Mis intransigentes experiencias son un álbum de aventuras carcomido por termitas en el armario de la conciencia, cada vez más vintage con el paso de los días: mueble del salón secreto de una moral única donde habitan memorias que adolecen mientras maduran. Juzgar mi naturaleza es sencillamente necio.
El papel no es otra cosa que un oasis de sosiego después del mundo y su desierto de sentido. Anécdotas promiscuas son fragmentos de una oda a la pasión que se hizo néctar mientras pervivían los sueños al suspirar por la respiración ajena.
Con los años entendí que el amor finalmente se hacía en el cuaderno: fugaz, profundo, intenso; lo que ahora existe solo porque puedo leerlo.
La creación no será nunca un exceso. Hice tantos poemas como emociones se hicieron carne al saberme habitante y soberana de mi propio cuerpo. Sonreí con tantos rostros que entrené respuestas amables hasta en los peores momentos. Aprendí a contemplar con asombro nuevas miradas que, mientras exista, seguiré descubriendo, haciendo de la tristeza una musa y del dolor un instante bohemio.
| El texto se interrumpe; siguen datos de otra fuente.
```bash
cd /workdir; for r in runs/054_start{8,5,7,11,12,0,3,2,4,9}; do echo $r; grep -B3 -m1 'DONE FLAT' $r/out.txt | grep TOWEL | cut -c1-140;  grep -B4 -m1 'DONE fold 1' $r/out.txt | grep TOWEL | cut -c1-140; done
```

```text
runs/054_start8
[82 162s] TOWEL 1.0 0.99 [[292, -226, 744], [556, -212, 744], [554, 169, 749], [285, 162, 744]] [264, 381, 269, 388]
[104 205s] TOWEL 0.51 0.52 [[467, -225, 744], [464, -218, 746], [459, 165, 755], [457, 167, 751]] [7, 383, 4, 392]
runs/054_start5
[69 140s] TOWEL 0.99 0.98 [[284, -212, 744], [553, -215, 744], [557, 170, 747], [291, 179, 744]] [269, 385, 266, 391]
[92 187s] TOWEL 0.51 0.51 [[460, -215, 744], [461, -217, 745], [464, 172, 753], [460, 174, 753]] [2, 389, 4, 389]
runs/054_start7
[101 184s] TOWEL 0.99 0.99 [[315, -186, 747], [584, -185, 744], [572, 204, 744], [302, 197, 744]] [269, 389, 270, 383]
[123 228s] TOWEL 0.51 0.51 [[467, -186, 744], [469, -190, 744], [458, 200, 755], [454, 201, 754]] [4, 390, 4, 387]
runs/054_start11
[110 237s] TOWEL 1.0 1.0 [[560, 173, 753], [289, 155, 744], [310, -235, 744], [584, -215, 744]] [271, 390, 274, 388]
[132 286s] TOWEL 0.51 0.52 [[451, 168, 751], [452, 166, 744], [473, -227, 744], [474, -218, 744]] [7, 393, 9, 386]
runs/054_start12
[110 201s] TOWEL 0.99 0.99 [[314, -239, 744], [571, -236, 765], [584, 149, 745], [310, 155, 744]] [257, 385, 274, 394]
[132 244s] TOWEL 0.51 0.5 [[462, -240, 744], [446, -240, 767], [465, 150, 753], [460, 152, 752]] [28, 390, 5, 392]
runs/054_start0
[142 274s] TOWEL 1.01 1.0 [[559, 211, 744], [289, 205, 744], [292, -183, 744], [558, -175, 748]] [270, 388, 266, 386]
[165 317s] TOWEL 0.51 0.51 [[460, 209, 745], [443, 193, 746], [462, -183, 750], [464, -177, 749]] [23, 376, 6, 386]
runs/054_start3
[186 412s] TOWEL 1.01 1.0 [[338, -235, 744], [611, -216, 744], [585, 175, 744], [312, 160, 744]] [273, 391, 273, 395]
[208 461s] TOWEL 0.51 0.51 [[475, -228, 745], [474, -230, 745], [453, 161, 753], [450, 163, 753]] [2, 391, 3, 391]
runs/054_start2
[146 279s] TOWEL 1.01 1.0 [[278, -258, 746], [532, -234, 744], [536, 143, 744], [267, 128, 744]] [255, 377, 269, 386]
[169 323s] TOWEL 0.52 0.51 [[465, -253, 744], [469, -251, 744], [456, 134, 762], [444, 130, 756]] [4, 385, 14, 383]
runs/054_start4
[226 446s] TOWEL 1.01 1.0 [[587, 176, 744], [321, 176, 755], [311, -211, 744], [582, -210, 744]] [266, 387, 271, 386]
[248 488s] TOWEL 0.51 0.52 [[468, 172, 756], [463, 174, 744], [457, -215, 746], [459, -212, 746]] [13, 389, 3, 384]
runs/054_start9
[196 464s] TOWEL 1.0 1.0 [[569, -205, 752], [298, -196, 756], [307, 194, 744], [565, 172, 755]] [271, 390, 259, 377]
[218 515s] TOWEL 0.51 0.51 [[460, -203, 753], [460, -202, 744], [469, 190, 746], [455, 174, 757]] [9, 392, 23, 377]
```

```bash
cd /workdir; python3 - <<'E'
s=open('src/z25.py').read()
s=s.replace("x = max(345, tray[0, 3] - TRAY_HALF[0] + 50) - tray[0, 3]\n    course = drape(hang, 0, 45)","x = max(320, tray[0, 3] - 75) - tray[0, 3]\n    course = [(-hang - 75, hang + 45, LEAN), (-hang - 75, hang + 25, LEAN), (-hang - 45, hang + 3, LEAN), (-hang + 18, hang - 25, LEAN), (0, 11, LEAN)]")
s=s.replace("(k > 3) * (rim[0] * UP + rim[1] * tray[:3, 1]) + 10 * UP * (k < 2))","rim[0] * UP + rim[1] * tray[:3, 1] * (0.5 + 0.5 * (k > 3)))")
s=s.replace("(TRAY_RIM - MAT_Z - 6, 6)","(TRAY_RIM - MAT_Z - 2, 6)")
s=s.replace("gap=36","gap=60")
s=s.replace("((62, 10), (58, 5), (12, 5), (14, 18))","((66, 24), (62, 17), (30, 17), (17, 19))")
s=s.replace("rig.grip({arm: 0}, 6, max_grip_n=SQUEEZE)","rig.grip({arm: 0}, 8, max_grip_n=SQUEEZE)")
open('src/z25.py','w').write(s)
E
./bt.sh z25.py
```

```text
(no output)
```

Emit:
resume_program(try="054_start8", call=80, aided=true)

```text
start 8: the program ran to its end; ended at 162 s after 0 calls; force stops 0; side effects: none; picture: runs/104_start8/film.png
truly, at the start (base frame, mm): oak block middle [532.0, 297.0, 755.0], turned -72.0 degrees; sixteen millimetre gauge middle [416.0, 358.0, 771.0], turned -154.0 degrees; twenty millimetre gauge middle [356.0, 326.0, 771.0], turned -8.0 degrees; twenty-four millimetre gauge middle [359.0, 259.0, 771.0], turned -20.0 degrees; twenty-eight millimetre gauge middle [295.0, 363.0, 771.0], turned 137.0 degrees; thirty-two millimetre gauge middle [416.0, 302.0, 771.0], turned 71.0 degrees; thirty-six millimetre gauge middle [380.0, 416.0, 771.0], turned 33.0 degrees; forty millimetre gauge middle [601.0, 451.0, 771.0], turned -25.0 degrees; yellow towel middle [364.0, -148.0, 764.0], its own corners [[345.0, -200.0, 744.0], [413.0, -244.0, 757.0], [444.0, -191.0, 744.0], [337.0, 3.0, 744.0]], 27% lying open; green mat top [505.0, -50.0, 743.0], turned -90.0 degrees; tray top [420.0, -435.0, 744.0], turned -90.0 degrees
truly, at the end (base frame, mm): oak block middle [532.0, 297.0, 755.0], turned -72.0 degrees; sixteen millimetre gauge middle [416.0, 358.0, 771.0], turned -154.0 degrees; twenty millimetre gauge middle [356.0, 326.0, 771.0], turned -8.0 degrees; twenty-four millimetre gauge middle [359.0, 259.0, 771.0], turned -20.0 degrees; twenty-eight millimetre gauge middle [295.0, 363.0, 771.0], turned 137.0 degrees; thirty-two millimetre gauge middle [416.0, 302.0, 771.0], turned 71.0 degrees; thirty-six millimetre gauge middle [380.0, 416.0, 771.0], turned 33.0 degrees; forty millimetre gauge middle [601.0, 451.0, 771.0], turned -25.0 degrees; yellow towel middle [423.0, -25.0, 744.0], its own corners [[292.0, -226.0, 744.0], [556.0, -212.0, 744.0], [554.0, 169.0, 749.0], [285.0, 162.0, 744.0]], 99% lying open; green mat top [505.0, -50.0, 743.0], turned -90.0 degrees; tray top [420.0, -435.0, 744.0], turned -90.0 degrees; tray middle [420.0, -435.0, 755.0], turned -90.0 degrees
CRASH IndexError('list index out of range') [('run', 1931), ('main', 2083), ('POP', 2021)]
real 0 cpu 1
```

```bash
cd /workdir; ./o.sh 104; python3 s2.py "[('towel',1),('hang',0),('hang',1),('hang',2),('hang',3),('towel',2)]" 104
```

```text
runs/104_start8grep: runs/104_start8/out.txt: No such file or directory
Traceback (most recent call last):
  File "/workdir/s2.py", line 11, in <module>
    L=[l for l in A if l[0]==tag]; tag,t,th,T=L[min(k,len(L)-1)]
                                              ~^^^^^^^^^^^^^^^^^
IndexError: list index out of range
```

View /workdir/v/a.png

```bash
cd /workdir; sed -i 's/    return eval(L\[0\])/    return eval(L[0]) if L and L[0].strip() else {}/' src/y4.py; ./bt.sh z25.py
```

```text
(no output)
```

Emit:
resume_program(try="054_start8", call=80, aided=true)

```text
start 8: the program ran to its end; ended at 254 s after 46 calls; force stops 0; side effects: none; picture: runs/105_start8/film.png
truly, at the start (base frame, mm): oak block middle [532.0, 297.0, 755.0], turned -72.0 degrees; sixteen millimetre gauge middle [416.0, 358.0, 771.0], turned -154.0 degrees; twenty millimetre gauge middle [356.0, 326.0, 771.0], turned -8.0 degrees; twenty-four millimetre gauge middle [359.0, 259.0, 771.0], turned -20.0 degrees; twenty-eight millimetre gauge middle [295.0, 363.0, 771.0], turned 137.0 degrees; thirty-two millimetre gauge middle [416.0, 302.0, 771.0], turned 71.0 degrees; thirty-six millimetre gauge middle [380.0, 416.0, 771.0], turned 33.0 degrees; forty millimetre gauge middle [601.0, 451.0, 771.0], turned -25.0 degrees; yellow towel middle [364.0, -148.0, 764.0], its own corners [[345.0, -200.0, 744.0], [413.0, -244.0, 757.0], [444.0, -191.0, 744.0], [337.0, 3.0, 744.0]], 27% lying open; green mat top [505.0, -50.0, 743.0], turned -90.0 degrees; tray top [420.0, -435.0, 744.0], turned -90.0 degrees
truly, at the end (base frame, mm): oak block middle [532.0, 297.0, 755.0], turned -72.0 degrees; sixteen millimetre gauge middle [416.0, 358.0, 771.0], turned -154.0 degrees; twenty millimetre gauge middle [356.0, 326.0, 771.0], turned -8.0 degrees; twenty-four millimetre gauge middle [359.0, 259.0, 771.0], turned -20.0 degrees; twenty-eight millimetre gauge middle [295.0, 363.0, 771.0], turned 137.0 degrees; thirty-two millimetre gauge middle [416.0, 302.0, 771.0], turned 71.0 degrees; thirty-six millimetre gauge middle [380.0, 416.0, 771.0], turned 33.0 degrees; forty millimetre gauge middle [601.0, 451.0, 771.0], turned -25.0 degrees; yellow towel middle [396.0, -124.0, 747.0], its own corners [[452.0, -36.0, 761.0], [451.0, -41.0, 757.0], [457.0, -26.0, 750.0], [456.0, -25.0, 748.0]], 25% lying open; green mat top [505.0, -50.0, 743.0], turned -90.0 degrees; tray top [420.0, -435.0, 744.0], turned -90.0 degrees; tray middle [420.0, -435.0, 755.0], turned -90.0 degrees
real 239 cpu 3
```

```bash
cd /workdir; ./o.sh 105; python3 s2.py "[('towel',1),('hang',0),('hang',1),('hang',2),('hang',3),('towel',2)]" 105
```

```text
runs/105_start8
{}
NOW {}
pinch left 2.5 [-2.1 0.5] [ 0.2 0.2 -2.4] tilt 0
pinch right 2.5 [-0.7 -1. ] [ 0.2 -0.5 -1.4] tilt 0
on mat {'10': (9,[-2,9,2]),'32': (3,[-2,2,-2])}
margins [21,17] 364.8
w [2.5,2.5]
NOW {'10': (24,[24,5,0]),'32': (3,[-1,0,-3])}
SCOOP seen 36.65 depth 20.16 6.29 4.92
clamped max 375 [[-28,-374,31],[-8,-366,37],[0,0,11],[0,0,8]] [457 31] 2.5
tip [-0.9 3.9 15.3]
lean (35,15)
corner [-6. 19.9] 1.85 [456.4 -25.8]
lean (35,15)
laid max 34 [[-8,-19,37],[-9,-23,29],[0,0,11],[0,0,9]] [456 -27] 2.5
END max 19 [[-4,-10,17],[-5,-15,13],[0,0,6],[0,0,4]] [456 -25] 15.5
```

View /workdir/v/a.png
¿Qué reemplazará la descarga de las entrañas en el texto? Las sábanas intactas carecen de contexto. Una obra solo es maestra cuando convierte al autor en maestro. Putamente talentosa es la condición humana cuando se expone, dotando de belleza el horror, la miseria y el sufrimiento.
Entre mis piernas sucumbe el miedo a edificar imperios con mi boca. Todo lo que existe fue alguna vez la creencia en un manifiesto.
LIBERTAD es una mujer que arde en su fuego.